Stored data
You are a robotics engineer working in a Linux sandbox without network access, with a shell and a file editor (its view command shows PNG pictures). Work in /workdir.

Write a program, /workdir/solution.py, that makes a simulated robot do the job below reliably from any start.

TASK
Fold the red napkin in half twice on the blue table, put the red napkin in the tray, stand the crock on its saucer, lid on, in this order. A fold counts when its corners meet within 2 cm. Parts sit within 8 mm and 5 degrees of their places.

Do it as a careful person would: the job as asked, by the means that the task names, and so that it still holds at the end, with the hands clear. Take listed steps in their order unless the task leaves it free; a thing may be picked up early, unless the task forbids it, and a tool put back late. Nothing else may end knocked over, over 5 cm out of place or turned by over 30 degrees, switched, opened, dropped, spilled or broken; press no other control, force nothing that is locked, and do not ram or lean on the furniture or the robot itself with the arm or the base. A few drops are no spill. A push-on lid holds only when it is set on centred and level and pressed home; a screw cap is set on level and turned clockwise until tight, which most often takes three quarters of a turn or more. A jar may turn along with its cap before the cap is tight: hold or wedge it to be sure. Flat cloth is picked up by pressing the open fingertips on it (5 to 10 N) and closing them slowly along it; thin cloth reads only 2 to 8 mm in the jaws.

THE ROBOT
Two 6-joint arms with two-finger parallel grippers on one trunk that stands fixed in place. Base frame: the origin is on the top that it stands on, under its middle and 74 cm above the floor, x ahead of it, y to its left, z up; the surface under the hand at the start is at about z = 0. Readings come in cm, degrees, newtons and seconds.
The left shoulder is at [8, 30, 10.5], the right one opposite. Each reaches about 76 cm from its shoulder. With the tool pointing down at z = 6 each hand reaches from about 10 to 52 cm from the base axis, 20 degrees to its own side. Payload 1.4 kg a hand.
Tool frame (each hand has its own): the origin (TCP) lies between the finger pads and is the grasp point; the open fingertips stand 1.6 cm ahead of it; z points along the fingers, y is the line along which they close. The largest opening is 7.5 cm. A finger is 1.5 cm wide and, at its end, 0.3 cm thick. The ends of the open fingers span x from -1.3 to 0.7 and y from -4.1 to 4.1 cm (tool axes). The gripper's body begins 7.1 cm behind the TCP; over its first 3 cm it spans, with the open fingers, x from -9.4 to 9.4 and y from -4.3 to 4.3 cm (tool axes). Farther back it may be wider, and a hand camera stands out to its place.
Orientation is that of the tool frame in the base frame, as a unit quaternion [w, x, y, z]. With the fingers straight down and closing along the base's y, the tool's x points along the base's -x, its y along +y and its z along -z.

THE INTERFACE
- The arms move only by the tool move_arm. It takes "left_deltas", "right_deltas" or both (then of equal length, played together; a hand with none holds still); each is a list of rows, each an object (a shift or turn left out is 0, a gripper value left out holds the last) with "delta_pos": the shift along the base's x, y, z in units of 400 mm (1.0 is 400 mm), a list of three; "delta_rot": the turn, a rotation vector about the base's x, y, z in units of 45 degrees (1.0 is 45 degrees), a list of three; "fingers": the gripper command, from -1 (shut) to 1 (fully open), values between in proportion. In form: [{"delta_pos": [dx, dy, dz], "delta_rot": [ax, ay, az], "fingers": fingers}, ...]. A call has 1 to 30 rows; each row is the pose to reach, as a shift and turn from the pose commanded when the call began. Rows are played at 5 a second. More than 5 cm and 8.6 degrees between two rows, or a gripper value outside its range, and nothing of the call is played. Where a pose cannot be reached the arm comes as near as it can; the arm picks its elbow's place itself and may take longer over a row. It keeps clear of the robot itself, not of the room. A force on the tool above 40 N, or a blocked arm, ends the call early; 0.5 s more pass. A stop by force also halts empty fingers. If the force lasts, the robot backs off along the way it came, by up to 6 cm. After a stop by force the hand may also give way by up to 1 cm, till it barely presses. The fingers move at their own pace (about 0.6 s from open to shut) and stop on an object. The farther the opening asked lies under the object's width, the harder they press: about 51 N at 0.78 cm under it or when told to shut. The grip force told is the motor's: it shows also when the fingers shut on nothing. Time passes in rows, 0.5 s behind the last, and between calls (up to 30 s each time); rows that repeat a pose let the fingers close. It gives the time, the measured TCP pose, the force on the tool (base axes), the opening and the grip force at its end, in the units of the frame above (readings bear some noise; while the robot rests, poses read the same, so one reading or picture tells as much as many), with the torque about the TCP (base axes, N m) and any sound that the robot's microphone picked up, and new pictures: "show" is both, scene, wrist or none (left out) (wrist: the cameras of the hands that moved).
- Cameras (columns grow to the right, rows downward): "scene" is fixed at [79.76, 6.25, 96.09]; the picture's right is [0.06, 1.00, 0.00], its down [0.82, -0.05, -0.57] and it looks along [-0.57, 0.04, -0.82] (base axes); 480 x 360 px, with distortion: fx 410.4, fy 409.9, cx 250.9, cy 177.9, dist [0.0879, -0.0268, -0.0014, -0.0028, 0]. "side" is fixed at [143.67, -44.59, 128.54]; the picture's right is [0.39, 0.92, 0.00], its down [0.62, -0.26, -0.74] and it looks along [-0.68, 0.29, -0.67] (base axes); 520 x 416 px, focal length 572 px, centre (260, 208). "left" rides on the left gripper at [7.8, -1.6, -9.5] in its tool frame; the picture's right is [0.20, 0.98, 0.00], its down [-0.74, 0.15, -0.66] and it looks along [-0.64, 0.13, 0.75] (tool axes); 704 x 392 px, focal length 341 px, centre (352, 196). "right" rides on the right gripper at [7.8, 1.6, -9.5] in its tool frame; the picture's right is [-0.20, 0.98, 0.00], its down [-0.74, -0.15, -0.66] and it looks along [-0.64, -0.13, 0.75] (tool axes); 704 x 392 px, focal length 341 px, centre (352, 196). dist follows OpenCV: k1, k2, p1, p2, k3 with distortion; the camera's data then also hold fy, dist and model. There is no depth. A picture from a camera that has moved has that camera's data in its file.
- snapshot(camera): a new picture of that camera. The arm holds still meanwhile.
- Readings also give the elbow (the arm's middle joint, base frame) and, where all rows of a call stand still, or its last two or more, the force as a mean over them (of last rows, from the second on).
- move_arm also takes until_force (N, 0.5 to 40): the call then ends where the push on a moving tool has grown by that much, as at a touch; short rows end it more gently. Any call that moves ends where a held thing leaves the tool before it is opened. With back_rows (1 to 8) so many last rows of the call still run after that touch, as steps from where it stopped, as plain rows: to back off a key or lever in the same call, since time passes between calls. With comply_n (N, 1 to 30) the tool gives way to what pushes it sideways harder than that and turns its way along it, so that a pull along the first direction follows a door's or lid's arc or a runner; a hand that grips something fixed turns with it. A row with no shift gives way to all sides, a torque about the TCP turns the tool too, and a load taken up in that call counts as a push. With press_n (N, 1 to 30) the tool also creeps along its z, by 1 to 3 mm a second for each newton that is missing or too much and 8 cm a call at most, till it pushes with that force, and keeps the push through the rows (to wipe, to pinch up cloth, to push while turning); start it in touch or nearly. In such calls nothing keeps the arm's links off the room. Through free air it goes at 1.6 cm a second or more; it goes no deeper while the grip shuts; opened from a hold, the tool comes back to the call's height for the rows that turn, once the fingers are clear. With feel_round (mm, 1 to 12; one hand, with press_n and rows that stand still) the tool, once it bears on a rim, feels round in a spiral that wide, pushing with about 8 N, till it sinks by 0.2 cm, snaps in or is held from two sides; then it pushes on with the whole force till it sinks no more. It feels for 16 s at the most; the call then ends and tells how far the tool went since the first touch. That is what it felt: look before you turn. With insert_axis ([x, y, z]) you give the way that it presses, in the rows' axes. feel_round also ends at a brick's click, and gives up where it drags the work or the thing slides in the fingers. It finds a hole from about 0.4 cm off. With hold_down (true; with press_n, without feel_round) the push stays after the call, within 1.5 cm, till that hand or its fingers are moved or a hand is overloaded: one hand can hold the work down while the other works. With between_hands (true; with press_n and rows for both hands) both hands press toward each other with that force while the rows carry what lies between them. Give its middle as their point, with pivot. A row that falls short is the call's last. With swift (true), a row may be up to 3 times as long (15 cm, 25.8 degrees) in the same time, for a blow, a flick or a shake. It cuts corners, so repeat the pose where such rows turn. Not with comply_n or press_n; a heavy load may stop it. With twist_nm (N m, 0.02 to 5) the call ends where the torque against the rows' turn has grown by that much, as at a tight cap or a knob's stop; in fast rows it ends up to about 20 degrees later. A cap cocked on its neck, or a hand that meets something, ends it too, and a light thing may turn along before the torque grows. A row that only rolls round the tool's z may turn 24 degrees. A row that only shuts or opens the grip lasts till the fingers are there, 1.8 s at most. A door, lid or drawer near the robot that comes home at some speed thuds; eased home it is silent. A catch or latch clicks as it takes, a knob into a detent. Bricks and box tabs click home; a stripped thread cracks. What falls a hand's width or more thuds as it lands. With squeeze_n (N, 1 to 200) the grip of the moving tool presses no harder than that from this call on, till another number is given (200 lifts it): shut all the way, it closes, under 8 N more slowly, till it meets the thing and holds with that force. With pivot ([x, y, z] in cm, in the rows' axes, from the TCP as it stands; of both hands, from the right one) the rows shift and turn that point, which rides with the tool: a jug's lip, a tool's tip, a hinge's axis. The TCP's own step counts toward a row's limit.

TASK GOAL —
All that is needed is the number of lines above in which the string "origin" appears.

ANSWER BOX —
2